Ardından, doğrudan yapılandırma sekmesinin sağındaki alım sekmesine dönün. Beyaz ışığa geç sekmesine tıklayın ve ardından bu modülü açın ve uyarma lazer çizgisini uygun dalga boyuna sürükleyin. İstenen dedektörü seçtikten ve algılama aralığını ayarladıktan sonra, sol taraftaki araç çubuğunun altındaki sıralı tarama diyaloğunu getirmek için sol taraftaki araç çubuğundaki sıralı düğmeye tıklayın.

Bu, kullanıcının her biri farklı bir renk için farklı bir uyarma ışınına sahip birden fazla dizi eklemesine olanak tanır. Çerçeveler arasında tıklatın ve ardından her ek renk için uyarma frekansı dedektörünü ve algılama aralığını ayarlayın. Tüm ayarlar optimize edildikten sonra, satın alma işlemine başlamak için başlat düğmesine basın.

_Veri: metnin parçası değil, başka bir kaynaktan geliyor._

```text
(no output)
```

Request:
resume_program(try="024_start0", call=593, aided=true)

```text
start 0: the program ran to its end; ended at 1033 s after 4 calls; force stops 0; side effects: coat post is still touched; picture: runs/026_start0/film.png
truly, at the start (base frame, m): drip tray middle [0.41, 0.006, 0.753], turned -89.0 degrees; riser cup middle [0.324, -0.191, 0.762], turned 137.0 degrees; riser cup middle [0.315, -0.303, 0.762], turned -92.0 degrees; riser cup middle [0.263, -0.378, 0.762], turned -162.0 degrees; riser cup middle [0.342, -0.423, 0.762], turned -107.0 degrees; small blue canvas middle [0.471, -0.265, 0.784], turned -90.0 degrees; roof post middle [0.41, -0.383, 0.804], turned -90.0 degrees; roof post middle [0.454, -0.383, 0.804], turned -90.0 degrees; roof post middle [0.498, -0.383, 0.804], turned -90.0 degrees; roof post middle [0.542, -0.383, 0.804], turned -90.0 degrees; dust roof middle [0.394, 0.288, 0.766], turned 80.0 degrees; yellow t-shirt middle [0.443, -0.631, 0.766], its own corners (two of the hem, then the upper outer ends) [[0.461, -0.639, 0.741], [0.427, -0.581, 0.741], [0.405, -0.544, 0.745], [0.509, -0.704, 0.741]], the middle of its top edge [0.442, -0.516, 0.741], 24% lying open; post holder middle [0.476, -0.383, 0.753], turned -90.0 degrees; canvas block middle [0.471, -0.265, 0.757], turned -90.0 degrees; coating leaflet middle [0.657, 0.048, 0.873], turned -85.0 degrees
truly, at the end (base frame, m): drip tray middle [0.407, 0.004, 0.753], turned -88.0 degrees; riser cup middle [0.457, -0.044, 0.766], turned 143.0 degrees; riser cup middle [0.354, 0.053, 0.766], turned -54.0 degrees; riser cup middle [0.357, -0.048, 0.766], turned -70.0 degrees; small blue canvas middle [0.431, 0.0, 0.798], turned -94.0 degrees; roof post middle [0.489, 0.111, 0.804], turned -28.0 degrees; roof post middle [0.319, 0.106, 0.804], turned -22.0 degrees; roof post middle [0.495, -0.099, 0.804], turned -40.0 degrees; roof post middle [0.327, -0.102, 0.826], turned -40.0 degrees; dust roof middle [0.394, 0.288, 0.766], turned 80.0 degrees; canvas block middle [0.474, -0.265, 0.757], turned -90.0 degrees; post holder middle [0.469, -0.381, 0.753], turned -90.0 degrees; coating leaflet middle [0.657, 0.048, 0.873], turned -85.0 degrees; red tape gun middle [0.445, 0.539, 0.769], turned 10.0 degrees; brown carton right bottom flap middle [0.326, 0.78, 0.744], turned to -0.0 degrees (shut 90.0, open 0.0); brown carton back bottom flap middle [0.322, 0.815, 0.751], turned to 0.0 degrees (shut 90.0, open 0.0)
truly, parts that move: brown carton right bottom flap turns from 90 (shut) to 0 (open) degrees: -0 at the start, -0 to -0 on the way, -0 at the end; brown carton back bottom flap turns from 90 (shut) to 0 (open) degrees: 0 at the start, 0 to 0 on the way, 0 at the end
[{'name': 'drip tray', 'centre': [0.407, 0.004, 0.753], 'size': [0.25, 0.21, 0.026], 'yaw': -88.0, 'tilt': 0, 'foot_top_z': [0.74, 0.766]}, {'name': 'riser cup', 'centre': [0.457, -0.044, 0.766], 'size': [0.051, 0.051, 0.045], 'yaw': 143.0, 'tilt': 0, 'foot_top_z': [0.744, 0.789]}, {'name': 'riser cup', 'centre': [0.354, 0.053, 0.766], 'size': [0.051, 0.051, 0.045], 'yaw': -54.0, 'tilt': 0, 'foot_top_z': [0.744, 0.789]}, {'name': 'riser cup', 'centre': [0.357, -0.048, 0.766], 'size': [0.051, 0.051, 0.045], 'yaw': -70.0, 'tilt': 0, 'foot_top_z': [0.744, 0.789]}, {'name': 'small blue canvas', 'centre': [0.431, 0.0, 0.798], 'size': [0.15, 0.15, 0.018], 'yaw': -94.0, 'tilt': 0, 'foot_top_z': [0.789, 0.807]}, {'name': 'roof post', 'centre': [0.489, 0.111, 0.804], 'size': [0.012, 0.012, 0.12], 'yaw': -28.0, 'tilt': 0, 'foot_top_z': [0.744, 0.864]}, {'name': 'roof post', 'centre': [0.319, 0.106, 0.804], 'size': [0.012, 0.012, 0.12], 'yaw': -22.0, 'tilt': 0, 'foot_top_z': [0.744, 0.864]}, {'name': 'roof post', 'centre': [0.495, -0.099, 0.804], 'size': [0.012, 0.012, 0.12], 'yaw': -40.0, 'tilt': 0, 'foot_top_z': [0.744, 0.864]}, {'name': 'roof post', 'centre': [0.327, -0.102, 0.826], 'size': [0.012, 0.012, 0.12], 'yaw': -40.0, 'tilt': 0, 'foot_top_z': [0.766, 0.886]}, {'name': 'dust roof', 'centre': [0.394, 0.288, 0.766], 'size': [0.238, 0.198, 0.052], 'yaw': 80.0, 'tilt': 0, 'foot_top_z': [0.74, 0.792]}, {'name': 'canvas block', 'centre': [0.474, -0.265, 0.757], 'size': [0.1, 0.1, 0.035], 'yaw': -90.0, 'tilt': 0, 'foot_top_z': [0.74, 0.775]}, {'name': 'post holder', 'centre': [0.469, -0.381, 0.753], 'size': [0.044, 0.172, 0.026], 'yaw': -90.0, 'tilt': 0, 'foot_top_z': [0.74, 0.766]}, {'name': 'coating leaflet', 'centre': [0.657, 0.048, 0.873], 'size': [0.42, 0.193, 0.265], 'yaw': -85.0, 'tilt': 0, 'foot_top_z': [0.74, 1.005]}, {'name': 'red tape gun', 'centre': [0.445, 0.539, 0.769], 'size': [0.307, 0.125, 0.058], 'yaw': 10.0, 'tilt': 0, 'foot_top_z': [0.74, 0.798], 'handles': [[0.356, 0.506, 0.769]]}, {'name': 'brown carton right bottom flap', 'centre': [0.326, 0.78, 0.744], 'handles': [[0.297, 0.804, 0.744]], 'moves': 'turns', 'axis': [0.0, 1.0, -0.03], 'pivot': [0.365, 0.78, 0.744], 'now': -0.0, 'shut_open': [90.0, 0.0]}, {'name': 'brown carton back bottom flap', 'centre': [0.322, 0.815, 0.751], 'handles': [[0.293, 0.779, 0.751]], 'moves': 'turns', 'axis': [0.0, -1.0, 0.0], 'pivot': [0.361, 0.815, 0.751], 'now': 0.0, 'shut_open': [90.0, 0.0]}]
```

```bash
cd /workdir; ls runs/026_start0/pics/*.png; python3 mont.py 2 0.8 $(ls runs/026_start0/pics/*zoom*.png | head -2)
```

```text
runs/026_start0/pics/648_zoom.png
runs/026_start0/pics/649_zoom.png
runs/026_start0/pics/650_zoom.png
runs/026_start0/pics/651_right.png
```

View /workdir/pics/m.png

NK hücre sinapsının cam destekli düzlemsel lipid çift tabakası üzerindeki üçlü renkli sabit görüntüsü, kırmızı ile gösterilen anti CD 16 antikorunun, F aktin oluşumunu tetikleyen lipid çift tabakası üzerinde biriktiğini ve mavi ile gösterilen perforinin fokal paneldeki f aktin ağı boyunca polarizasyonunu ve penetrasyonunu göstermektedir. Bu birleşik yaklaşımı kullanarak, NK hücresi üzerindeki CD 16'nın kümelenmesini doğrudan yansıtan cam destekli lipid çift tabakası içinde floresan etiketli anti CD 16'nın mikro kümeleri temiz bir şekilde gözlemlenebilir. Konvansiyonel konfokal görüntü ile karşılaştırıldığında, CD 16 merkezi kümesinin halka yapısı, tükenmiş ortam floresansı nedeniyle sabit görüntüde daha kolay ayırt edilir.

Ayrıca, aktin hücre iskeletinin ultra yapısı, önemli ölçüde geliştirilmiş çözünürlükle görülür. Önceki gözlemlerle tutarlı olarak, perin pozitif litik granüllerin düşük F aktin yoğunluğuna sahip bölgeler üzerinde konumlandırıldığı görülmektedir. Yerine görüntüde, konfokal görüntüde çoğunlukla kaybolan çok önemli bir detay Bir kez ustalaştıktan sonra, bu teknik, içinden geçerken düzgün bir şekilde yapılırsa yaklaşık dört saat içinde yapılabilir.

Oksijeni argon ile tekrar tekrar değiştirerek ve hazneyi monte ederken, kapak kızağını numunenizin üzerine hızlı bir şekilde yerleştirerek ve muhafaza çözeltisine daldırarak numunenizi oksijenden arındırmayı unutmamak önemlidir.